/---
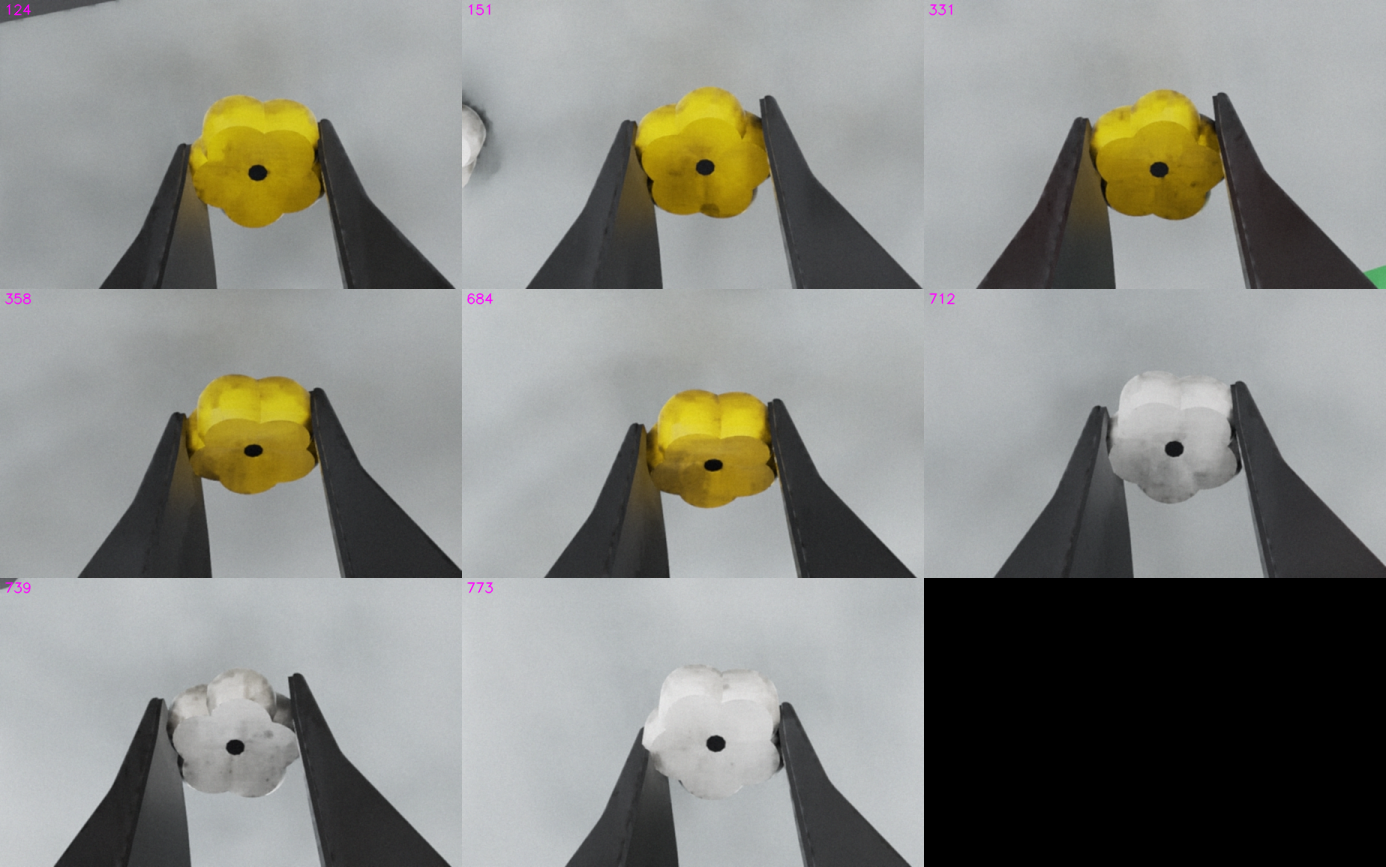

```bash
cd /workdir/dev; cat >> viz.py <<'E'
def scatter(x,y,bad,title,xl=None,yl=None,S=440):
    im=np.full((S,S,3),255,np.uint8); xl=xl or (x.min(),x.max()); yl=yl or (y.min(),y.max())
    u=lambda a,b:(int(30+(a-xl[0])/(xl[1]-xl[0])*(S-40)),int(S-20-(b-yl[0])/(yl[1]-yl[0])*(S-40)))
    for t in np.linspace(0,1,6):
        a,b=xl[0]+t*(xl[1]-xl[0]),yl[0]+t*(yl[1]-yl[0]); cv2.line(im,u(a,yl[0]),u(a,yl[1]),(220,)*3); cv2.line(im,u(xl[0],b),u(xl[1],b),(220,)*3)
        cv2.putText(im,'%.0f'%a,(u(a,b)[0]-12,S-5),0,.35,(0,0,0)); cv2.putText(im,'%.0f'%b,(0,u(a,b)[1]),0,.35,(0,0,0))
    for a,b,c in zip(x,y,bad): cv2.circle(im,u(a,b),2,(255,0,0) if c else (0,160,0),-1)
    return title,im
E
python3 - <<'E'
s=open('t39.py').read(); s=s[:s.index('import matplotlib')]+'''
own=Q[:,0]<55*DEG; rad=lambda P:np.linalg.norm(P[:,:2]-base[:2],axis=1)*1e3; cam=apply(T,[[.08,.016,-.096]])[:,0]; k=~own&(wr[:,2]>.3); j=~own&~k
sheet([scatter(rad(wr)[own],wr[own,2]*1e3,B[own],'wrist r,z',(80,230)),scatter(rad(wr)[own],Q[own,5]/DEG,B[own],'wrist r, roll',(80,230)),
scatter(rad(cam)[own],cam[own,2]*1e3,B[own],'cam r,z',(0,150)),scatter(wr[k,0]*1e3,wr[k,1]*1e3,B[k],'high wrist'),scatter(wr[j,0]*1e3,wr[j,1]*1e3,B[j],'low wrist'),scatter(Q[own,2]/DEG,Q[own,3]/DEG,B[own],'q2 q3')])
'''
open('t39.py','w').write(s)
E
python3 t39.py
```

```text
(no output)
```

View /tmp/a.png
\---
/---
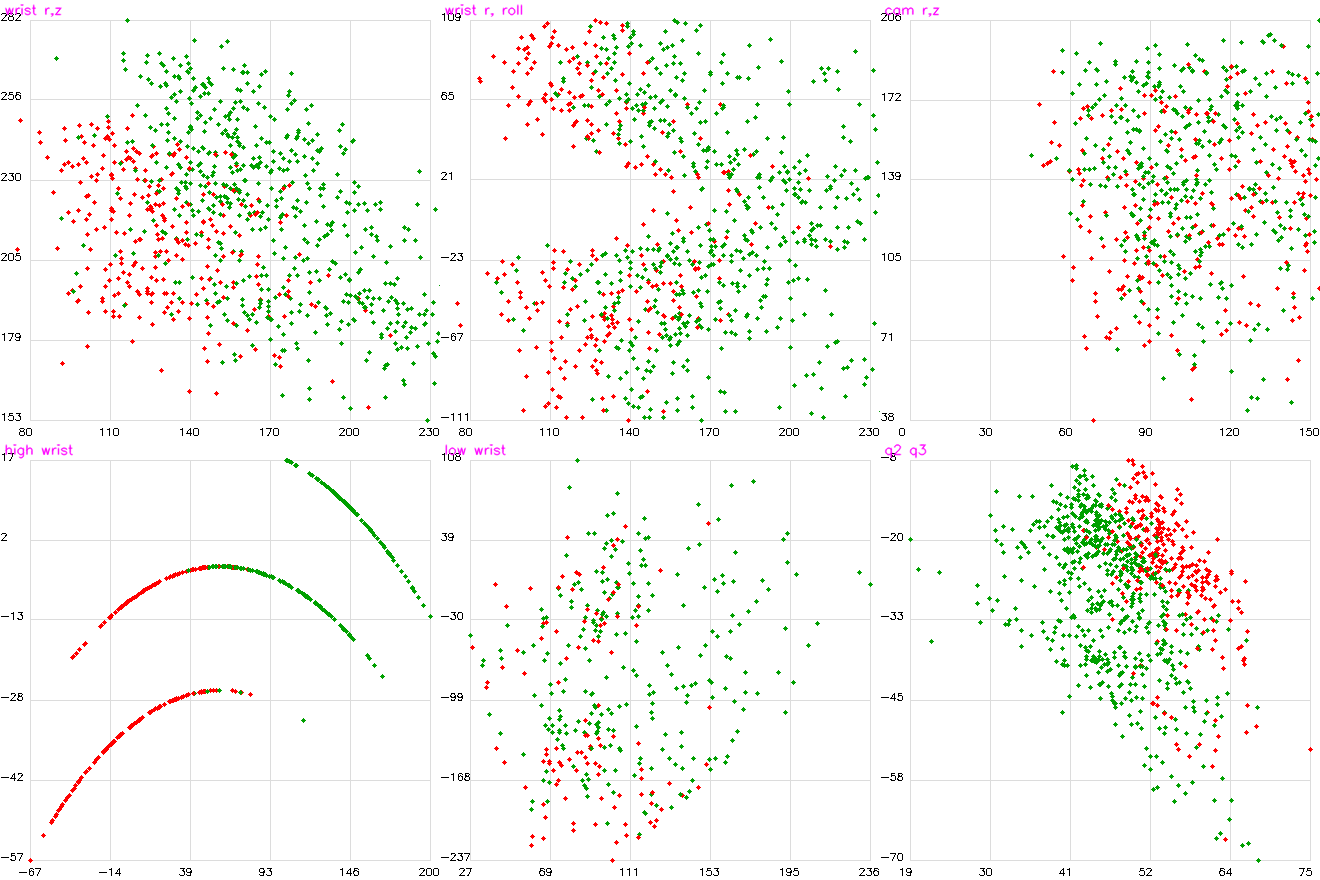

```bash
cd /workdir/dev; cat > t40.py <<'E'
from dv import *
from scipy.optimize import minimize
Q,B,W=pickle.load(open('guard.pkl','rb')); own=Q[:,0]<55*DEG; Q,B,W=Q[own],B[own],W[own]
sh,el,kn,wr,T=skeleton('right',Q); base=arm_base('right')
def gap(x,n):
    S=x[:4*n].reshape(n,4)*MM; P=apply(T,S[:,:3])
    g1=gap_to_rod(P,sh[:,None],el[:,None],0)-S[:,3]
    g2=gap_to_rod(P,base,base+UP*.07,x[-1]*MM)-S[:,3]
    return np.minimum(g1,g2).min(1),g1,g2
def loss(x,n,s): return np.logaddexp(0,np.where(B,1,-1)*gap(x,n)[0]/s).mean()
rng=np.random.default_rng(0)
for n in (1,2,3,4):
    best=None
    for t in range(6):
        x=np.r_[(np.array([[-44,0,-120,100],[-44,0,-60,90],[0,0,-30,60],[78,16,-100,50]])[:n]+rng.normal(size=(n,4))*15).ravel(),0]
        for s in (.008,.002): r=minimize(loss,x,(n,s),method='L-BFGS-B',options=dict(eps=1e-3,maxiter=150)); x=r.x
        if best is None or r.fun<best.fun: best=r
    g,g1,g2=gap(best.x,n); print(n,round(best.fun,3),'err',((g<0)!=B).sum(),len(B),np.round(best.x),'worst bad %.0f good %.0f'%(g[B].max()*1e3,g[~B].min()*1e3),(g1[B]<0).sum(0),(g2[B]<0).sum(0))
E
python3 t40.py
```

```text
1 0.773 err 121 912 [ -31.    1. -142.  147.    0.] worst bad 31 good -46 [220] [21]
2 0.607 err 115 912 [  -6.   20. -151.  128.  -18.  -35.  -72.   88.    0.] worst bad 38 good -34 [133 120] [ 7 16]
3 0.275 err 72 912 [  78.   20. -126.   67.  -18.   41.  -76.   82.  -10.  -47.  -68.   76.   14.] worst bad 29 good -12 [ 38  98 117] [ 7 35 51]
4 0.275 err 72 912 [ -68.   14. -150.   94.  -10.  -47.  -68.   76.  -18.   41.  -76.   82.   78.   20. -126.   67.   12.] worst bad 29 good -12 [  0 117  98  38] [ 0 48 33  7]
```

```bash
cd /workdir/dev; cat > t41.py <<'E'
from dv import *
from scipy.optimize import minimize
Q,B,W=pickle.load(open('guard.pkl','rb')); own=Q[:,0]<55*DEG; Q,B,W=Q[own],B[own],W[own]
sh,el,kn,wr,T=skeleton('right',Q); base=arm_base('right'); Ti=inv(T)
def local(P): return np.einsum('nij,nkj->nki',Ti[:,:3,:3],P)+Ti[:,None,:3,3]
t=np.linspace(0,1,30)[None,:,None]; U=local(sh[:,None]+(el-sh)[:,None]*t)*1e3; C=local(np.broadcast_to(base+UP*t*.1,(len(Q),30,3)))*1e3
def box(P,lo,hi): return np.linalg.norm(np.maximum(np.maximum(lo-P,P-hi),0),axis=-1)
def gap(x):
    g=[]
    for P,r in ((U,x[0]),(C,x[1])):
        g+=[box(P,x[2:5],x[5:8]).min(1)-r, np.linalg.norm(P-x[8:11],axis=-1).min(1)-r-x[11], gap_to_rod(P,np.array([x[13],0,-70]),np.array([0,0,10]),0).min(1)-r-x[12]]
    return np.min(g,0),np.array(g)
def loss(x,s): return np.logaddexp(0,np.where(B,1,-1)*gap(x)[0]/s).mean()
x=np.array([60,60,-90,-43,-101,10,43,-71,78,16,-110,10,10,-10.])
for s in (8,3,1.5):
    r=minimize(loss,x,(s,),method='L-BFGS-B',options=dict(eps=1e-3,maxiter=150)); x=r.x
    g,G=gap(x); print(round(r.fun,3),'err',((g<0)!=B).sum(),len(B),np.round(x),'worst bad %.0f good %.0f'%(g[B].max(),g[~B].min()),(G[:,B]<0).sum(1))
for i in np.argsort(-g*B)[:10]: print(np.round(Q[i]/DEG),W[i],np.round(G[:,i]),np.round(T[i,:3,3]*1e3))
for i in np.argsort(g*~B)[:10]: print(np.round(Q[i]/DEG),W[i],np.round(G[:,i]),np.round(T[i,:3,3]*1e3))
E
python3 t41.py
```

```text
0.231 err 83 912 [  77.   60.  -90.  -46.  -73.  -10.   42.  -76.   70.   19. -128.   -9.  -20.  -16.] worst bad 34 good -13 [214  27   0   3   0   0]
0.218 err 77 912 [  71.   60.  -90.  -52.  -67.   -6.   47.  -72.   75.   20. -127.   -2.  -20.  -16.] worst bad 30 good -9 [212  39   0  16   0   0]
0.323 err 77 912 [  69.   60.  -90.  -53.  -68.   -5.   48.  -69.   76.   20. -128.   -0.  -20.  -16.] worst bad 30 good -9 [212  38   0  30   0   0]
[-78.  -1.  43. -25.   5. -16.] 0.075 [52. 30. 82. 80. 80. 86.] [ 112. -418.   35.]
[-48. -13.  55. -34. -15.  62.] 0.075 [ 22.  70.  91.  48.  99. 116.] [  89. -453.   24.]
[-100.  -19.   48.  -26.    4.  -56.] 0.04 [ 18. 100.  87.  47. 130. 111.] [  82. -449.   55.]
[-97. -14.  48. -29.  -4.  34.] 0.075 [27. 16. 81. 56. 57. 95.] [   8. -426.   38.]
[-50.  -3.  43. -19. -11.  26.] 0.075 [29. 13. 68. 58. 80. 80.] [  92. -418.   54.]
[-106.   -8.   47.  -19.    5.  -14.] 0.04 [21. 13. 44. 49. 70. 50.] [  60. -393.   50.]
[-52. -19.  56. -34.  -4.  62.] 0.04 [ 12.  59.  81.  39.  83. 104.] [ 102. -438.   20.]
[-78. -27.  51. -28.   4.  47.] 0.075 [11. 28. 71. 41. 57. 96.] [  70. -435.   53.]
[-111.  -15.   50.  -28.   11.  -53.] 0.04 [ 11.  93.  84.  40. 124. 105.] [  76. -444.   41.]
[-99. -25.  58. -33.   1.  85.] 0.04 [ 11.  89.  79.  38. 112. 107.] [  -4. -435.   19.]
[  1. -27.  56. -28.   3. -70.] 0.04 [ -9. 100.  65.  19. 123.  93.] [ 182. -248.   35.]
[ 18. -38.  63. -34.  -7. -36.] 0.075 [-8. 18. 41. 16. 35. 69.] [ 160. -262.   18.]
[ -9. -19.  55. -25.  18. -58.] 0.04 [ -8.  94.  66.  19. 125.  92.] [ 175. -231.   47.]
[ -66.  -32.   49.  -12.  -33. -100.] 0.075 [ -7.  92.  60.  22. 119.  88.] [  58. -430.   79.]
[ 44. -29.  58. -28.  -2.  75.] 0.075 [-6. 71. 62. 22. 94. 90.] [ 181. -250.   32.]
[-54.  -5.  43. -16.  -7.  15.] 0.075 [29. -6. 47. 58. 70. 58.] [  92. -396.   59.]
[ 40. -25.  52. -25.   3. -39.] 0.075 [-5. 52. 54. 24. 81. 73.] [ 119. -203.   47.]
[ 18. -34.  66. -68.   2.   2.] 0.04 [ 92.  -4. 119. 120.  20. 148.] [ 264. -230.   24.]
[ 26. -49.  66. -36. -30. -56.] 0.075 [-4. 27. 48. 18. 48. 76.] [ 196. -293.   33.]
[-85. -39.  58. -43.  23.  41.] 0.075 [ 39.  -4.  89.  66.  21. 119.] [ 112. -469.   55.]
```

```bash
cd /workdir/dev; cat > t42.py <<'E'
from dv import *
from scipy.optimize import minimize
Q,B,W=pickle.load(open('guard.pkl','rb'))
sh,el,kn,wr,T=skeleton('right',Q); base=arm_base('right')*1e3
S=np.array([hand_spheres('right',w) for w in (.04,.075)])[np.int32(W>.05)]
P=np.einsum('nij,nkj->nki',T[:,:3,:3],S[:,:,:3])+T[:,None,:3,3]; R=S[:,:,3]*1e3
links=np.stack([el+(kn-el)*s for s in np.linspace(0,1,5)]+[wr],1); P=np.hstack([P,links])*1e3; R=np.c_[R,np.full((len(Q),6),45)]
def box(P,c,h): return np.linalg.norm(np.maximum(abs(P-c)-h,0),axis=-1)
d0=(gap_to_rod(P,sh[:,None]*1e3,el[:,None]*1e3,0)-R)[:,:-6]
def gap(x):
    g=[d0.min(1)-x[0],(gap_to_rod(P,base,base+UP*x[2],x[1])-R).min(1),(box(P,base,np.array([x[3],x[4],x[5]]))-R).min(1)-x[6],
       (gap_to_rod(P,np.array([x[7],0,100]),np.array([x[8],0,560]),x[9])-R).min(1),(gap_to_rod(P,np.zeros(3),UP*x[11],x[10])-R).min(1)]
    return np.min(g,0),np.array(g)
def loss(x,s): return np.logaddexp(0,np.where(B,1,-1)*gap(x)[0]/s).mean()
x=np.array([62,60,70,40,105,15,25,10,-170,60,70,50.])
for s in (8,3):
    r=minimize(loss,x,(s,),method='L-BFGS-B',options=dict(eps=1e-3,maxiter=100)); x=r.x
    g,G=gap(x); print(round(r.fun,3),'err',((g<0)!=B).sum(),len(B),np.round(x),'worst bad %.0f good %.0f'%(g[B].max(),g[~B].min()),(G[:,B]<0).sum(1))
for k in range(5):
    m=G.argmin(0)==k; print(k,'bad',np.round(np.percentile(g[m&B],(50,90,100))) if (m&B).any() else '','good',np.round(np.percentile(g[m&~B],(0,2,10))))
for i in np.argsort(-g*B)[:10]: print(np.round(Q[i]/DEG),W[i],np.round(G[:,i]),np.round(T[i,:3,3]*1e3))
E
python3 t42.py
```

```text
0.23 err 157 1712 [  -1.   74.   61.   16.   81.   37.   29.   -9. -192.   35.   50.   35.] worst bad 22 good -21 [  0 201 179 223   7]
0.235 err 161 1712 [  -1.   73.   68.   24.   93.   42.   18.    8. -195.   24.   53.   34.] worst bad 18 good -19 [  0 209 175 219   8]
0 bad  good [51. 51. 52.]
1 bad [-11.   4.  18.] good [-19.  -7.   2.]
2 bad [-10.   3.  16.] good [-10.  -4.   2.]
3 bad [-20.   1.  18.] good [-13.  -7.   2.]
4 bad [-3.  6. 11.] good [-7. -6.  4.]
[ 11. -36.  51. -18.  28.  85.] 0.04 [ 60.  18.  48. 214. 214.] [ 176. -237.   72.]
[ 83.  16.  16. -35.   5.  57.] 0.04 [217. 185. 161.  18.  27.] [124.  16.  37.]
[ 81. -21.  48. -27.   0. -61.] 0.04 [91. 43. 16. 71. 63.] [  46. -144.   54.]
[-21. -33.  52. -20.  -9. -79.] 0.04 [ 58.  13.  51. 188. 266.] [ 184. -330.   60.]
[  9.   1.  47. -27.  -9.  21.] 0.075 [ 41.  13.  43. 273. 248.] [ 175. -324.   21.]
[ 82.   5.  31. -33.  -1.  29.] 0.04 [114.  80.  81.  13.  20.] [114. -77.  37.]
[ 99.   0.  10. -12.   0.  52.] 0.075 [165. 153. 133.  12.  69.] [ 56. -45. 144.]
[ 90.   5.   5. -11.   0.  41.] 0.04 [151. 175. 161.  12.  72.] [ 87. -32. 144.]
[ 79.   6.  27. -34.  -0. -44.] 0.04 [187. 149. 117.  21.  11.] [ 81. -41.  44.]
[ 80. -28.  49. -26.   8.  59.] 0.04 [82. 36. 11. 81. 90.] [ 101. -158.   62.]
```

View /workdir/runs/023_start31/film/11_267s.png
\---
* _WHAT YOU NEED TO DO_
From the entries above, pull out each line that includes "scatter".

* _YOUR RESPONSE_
def scatter(x,y,bad,title,xl=None,yl=None,S=440):
sheet([scatter(rad(wr)[own],wr[own,2]*1e3,B[own],'wrist r,z',(80,230)),scatter(rad(wr)[own],Q[own,5]/DEG,B[own],'wrist r, roll',(80,230)),
scatter(rad(cam)[own],cam[own,2]*1e3,B[own],'cam r,z',(0,150)),scatter(wr[k,0]*1e3,wr[k,1]*1e3,B[k],'high wrist'),scatter(wr[j,0]*1e3,wr[j,1]*1e3,B[j],'low wrist'),scatter(Q[own,2]/DEG,Q[own,3]/DEG,B[own],'q2 q3')])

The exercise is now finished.